Ao iniciar a leitura deste texto, faça um exercício breve. Olhe para o texto, mas ouça os barulhos que chegam aos seus ouvidos, vire a cabeça e observe os objetos que estão próximos, sinta o cheiro no ar, perceba a sensação que seu assento lhe oferece. Você consegue ler alguma coisa? É claro que não, pois a sua atenção foi desviada do texto.
Nosso mundo é cheio de estímulos, sejam eles visuais, sonoros, táteis ou olfativos. E nosso cérebro recebe estes estímulos todo momento. Há um “filtro” no cérebro, que bloqueia a entrada de estímulos quando se está concentrado em um determinado assunto ou tarefa. Por este motivo, agora você está conseguindo ler este texto, afinal, você não mudou de lugar e os barulhos, sons e cheiros continuam chegando.

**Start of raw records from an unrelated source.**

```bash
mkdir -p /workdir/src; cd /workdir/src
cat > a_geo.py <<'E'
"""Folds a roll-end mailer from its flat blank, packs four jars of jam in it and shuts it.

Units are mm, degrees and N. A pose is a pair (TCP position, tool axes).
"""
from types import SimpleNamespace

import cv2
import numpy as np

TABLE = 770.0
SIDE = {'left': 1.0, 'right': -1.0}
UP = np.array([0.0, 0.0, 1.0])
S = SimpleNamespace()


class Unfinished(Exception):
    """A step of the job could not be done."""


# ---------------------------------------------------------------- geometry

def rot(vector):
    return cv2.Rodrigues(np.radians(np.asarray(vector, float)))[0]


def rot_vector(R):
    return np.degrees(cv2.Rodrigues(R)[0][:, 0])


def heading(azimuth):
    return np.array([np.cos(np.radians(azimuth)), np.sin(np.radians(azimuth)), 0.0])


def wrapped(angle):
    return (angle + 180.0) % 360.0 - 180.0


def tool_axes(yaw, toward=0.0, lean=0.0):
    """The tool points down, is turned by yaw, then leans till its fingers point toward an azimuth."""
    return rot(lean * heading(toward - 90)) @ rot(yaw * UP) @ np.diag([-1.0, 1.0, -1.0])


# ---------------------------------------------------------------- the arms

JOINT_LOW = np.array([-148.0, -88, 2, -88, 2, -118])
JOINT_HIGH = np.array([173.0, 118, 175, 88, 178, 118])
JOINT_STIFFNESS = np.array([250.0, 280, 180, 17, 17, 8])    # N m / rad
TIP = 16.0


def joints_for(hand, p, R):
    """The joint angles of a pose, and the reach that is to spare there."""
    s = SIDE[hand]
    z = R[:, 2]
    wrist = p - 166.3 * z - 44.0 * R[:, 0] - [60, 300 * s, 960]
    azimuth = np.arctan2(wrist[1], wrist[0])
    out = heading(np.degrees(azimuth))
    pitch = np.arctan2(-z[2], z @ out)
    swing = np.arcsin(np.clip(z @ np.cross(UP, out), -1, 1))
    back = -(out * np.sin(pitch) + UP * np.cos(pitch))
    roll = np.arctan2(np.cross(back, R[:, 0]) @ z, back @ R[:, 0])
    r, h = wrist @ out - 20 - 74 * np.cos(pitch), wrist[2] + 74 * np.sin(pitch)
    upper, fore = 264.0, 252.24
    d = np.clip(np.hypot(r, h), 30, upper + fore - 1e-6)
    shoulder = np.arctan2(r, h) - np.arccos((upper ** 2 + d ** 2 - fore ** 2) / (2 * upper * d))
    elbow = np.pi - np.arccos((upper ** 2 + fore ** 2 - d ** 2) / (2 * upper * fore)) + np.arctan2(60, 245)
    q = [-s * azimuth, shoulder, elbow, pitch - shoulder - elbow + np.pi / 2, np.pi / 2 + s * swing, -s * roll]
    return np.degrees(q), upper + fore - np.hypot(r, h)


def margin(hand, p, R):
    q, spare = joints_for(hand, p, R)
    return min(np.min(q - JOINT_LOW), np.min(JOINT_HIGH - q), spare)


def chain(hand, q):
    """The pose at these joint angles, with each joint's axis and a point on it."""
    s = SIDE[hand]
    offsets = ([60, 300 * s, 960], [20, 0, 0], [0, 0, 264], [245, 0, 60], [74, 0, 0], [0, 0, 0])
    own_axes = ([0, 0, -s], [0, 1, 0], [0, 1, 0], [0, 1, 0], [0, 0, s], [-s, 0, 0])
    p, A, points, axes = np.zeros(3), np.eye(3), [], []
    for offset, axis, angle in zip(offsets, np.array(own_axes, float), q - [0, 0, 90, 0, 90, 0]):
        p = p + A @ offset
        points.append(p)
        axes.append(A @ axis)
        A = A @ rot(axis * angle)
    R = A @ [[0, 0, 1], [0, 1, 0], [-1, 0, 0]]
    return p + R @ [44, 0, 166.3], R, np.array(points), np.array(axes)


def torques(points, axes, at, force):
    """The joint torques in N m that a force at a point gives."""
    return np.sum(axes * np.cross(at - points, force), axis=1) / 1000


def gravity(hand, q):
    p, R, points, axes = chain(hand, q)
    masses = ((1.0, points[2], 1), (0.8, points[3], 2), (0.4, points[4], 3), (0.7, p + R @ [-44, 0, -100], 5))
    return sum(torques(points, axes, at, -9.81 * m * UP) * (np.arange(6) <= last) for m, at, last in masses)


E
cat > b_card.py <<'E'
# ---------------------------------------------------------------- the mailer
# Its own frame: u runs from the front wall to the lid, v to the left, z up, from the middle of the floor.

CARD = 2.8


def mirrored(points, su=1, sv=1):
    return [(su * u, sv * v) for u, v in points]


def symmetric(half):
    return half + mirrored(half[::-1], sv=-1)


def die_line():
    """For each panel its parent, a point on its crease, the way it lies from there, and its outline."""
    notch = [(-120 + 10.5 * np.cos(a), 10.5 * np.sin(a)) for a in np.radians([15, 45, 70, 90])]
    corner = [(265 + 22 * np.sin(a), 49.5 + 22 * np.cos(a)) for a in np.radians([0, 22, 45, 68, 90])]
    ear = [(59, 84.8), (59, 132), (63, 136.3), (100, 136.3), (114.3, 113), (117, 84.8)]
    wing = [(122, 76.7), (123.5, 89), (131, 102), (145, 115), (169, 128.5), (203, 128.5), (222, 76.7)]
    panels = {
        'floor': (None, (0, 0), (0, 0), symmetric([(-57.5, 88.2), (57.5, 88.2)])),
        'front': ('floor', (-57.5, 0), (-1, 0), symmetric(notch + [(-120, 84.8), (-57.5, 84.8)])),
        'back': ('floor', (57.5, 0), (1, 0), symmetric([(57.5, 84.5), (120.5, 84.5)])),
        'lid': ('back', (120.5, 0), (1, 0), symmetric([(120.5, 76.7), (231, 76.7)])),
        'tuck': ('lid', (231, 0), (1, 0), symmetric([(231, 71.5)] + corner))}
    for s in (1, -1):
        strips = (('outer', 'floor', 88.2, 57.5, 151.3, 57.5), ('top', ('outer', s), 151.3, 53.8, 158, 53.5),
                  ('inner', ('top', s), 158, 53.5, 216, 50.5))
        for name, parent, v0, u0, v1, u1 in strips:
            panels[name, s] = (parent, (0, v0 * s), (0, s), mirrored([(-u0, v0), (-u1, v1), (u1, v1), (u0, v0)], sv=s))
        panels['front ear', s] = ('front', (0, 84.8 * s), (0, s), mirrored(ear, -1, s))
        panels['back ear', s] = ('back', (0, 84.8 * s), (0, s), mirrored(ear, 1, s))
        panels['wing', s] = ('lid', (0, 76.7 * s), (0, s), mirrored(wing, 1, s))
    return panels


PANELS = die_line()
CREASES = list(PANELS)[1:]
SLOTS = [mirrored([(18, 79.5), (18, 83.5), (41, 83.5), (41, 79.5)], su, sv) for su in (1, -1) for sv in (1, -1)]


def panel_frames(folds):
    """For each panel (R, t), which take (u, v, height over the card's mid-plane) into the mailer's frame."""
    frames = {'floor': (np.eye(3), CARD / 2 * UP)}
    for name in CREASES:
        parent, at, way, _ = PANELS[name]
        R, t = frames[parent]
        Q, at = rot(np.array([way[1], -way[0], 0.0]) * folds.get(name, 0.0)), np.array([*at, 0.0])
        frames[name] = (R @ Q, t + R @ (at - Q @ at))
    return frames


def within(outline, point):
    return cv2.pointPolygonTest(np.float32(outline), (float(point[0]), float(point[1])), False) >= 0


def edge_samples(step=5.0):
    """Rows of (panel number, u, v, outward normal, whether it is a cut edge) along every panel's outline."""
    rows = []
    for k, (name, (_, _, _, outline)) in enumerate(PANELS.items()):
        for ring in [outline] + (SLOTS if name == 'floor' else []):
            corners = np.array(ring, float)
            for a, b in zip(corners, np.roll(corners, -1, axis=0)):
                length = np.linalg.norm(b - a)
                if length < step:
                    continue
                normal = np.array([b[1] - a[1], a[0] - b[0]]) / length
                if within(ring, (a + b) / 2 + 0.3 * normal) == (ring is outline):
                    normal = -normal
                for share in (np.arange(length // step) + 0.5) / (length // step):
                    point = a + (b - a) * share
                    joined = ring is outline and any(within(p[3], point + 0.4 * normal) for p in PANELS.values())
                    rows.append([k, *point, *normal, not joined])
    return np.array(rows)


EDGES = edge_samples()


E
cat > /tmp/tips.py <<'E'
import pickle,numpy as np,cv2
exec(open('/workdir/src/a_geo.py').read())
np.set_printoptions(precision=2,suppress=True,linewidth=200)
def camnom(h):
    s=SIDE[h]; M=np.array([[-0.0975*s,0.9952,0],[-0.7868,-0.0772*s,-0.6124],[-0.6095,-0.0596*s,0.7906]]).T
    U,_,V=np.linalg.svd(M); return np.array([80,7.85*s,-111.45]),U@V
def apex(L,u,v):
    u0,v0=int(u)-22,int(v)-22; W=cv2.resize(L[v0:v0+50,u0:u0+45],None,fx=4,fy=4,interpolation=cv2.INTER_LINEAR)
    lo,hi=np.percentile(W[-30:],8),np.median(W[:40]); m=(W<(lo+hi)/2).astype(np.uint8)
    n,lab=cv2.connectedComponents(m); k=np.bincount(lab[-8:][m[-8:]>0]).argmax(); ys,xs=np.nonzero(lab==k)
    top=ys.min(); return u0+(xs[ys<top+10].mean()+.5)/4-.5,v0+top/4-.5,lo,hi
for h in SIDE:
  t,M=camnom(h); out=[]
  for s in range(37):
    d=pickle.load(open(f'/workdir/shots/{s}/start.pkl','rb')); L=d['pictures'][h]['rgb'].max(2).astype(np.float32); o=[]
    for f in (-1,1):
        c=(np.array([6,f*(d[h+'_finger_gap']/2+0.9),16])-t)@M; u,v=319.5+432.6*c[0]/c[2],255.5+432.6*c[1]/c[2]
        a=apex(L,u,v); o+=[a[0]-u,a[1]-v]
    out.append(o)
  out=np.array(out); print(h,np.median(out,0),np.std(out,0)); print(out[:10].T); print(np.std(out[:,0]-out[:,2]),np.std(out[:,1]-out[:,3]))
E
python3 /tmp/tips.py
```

Quando se tem o Transtorno do Déficit de Atenção (TDA), este filtro que mencionei não atua bem. Desta forma, os estímulos chegam ao cérebro continuamente, dificultando a concentração. Imagine então, se isto ocorrer na sala de aula, onde a atenção é altamente exigida. Os resultados costumam ser ruins.
O TDA começou a ser descrito no início do século XX, mas somente nos anos 80 se conseguiu entender melhor o que ocorre no cérebro de quem tem este transtorno. Porém, até hoje, não se conhece o motivo exato. O que se sabe é que há uma base neurológica para explicar este transtorno, que ele tem uma base genética também e que não é devido a uma criação errônea dos filhos.
O Transtorno do Déficit de Atenção se caracteriza por comportamentos como impulsividade, distração, hiperatividade, frustração e, algumas vezes, agressividade. Para o diagnóstico há necessidade de alguns destes comportamentos, mas não necessariamente todos. Por este motivo há duas formas de TDA: com ou sem hiperatividade. O Transtorno do Déficit de Atenção com Hiperatividade é mais frequente em meninos (na proporção de três meninos para uma menina) e hoje se estima em 5% o número de crianças americanas com este diagnóstico. O TDA sem hiperatividade não é tão frequente, porém é mais encontrado nas meninas, o que acaba não chamando tanto a atenção, pelo fato destas crianças serem quietas.
Dificilmente o diagnóstico é feito antes dos 5 aos 7 anos de idade, pois é nesta fase que se dá início a alfabetização, começando a aparecer a dificuldade de concentração nas tarefas, pois é exigida maior atenção. Além disto, os sintomas devem acontecer tanto em casa como em outro ambiente, como a escola. Por exemplo, uma criança que é muito ativa em casa, não para quieta, sobe em tudo, passa de um brinquedo a outro sem parar, porém, na escola é quieta e acompanha bem as atividades, não tem TDAH. Os comportamentos devem se repetir em qualquer lugar ou ambiente.
O diagnóstico é clínico, feito mais comumente por neuropediatras ou psiquiatras infantis. Podem ser utilizados alguns questionários para ajudar no diagnóstico. Mas, este não é um diagnóstico fácil algumas vezes, pois há casos mais típicos e outros não.
O grande problema de uma criança com déficit de atenção é que, ao longo do tempo, ela vai acreditando que é incapaz de realizar tarefas, que é “burra” ( como acaba sendo chamada muitas vezes), que não presta atenção, que só atrapalha a classe, que incomoda. Isto faz com que sua autoestima despenque. E, sem tratamento, crescerá com este pensamento, chegando á adolescência desta forma. Na adolescência, fase em que gostar de si mesmo já é difícil, com este passado, é quase impossível. E, muitas vezes, drogas ou comportamentos perigosos tomam conta do jovem. Além disto, o uso de cocaína melhora os sintomas de TDAH, pela própria ação da droga em certas regiões do cérebro.
Uma vez feito o diagnóstico, o TDAH é tratado com drogas estimulantes. Pode parecer contraditório, tratar hiperatividade com estimulantes, mas a ação do medicamento se dará justamente no estímulo do “filtro” cerebral, o que ajuda a manter a atenção. A melhora costuma ser dramática em termos de aproveitamento escolar e comportamento. O metilfenidato ( Ritalina é seu nome comercial) é a droga mais utilizada hoje em dia.
Não há até o momento, critérios diagnósticos para crianças menores de seis anos de idade. Apesar disto, o periódico Journal of the American Medical Association publicou em 2000 que o número de drogas psicotrópicas prescritas para crianças de dois a quatro anos triplicou de 1991 a 1995!
Prescrever drogas para hiperatividade para crianças de três anos de idade me parece extremamente exagerado, pois crianças de três anos estão descobrindo o mundo e, se há um momento na vida para ser hiperativo, este é o momento.